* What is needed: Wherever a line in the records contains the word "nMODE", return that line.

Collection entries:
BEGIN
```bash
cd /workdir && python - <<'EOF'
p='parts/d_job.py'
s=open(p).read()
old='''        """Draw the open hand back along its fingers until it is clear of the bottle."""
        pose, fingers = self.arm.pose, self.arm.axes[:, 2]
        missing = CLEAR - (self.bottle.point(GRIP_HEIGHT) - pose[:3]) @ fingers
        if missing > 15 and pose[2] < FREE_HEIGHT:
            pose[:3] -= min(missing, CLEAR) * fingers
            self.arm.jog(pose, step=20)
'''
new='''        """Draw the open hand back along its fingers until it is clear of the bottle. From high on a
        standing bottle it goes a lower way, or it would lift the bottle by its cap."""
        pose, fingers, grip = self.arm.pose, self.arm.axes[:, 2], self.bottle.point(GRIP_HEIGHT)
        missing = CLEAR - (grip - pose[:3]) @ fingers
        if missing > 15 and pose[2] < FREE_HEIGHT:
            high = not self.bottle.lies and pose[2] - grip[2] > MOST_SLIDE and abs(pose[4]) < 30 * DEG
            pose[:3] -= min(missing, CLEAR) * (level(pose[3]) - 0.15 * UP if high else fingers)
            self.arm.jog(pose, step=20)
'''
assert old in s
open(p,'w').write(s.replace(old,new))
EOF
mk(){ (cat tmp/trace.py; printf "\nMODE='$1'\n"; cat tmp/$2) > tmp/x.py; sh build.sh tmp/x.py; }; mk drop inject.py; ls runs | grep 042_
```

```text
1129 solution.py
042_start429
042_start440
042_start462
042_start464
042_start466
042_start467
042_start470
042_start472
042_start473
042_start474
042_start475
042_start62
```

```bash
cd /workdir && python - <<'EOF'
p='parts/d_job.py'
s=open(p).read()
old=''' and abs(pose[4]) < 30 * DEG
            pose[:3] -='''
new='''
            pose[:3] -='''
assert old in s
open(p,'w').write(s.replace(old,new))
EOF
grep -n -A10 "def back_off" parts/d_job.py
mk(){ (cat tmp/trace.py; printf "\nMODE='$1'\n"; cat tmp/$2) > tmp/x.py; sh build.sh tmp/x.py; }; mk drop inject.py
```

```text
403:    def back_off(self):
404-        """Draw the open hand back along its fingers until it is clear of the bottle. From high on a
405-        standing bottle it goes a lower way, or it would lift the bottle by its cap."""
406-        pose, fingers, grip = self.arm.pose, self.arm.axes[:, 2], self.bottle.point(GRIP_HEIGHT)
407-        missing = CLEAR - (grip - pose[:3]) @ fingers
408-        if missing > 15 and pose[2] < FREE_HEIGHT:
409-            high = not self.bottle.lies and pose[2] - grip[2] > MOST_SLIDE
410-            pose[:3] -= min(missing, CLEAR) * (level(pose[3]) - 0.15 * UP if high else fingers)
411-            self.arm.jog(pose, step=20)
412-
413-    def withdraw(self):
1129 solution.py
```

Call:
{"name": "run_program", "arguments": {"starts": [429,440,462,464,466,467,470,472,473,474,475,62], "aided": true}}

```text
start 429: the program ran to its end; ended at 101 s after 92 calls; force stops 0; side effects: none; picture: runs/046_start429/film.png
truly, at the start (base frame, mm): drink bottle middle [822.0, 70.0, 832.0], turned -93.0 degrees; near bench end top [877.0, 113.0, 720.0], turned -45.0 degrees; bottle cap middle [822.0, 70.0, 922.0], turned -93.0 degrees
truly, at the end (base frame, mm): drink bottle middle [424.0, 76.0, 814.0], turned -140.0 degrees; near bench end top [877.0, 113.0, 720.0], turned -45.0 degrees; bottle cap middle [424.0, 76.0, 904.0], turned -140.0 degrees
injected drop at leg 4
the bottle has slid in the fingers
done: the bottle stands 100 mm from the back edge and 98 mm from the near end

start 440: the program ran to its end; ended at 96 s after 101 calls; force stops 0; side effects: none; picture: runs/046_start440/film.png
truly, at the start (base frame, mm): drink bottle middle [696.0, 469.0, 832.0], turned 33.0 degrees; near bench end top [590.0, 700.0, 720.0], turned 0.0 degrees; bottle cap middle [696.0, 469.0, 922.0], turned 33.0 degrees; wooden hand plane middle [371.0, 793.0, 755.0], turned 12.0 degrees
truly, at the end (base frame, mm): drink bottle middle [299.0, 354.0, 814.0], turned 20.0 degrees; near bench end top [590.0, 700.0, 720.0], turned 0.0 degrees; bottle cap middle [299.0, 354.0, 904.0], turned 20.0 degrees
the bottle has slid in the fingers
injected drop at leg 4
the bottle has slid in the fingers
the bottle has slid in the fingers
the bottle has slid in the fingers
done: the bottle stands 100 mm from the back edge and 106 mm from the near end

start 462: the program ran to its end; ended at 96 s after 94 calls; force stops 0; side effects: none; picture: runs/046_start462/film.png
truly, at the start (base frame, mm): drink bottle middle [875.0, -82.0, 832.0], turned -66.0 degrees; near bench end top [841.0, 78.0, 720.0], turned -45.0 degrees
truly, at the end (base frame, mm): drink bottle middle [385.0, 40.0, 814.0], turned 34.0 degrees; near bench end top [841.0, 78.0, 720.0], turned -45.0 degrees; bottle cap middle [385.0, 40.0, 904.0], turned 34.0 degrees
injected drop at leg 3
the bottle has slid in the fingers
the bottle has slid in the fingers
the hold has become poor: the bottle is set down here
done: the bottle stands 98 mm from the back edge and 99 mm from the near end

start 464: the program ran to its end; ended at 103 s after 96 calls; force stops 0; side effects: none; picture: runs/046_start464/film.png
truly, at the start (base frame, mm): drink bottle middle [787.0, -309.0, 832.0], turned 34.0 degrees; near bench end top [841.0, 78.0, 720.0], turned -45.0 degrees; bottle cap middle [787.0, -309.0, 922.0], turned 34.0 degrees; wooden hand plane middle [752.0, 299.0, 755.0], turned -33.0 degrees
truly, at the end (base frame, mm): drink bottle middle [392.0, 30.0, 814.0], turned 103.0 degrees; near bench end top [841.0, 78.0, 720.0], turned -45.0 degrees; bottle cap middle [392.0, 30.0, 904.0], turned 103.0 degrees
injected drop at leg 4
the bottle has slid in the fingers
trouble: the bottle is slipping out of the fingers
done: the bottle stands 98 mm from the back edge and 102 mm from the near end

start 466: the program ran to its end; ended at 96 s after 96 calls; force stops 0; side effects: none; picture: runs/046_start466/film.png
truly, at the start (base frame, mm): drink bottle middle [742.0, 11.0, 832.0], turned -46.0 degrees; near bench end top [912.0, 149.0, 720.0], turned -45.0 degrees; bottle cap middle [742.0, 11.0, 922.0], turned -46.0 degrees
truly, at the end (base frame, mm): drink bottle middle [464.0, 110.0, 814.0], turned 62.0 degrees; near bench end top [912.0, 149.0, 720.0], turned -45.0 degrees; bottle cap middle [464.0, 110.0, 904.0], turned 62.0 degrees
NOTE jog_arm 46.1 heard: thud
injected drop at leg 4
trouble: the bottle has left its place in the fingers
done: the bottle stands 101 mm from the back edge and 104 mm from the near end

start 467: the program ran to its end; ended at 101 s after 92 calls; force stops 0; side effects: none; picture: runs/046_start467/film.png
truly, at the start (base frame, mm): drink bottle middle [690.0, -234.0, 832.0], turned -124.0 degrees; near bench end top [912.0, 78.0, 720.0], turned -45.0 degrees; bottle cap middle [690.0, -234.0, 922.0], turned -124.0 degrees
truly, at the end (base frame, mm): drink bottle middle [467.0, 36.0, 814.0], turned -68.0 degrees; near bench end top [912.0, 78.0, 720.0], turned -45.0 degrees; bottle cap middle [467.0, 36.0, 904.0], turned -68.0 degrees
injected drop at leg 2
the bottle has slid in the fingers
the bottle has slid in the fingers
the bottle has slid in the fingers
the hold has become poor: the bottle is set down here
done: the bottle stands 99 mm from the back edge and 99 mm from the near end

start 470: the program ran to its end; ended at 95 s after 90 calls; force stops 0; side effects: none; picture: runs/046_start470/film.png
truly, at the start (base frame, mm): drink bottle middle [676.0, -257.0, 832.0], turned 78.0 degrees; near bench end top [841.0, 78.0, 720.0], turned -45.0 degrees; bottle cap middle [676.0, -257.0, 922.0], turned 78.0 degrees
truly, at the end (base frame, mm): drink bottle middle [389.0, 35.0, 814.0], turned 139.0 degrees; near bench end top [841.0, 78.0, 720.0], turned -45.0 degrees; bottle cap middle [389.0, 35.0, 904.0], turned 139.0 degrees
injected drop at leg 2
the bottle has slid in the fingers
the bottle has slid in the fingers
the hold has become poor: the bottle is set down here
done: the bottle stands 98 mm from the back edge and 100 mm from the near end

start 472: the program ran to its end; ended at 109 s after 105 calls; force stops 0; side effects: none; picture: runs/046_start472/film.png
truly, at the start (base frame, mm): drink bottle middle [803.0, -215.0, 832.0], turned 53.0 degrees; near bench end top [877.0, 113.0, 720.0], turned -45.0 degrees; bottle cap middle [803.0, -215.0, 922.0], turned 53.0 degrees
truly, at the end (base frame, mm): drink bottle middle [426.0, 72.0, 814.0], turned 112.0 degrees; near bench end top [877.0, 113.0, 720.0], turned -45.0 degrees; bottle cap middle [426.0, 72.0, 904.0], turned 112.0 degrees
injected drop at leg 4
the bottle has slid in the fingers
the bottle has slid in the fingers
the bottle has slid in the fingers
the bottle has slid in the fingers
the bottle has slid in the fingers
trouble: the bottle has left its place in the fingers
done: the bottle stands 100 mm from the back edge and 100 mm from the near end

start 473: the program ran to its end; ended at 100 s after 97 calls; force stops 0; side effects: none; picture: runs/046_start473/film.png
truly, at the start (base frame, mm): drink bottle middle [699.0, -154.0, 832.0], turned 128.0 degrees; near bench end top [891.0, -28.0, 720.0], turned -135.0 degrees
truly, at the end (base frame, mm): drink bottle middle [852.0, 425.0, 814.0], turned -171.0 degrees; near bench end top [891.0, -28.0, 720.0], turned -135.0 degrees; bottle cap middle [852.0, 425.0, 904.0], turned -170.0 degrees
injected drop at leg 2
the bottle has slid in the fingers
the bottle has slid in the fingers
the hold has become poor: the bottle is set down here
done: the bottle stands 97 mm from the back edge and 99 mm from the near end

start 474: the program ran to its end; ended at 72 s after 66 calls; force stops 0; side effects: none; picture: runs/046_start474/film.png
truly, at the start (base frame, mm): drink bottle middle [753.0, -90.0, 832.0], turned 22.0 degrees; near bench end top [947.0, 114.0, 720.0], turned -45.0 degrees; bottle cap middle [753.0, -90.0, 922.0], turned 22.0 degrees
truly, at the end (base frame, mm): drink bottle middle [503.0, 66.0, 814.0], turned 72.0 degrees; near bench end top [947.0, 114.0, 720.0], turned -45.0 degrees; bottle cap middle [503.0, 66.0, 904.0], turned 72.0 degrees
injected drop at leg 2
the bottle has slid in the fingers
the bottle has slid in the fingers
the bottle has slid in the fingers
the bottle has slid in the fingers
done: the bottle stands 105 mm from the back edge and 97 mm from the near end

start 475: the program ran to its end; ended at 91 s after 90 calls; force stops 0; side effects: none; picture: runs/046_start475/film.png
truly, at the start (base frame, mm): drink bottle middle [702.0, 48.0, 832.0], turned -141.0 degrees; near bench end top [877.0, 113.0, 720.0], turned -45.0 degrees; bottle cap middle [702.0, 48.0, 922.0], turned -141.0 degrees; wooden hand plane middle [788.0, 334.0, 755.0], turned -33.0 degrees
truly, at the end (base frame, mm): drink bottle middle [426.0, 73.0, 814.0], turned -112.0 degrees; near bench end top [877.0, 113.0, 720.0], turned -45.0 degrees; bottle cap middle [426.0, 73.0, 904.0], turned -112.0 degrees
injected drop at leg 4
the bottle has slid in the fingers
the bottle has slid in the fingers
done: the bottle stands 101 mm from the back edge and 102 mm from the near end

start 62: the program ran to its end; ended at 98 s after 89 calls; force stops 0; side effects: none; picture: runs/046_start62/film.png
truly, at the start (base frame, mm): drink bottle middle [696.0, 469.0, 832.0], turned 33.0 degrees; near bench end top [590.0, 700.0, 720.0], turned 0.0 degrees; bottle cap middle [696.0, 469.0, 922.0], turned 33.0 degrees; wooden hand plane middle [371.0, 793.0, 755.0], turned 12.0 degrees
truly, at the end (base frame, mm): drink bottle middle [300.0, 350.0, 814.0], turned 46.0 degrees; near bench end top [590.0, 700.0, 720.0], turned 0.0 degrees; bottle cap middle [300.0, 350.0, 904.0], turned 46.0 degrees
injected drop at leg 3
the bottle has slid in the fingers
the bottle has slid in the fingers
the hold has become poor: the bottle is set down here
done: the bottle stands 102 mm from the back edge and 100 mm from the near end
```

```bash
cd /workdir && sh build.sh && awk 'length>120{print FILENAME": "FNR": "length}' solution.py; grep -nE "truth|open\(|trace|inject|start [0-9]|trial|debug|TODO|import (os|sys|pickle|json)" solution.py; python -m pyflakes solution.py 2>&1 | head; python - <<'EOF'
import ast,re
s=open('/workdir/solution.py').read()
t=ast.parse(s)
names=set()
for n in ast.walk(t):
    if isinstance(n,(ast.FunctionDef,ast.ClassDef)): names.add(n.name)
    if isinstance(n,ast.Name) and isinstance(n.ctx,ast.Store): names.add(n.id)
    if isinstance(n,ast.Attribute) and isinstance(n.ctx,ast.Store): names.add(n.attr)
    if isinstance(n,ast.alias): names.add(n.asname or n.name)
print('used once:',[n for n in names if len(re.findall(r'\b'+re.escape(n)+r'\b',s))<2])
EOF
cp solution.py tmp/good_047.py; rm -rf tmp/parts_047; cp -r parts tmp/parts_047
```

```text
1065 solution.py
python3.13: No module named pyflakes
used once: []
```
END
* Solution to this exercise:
mk(){ (cat tmp/trace.py; printf "\nMODE='$1'\n"; cat tmp/$2) > tmp/x.py; sh build.sh tmp/x.py; }; mk drop inject.py; ls runs | grep 042_
mk(){ (cat tmp/trace.py; printf "\nMODE='$1'\n"; cat tmp/$2) > tmp/x.py; sh build.sh tmp/x.py; }; mk drop inject.py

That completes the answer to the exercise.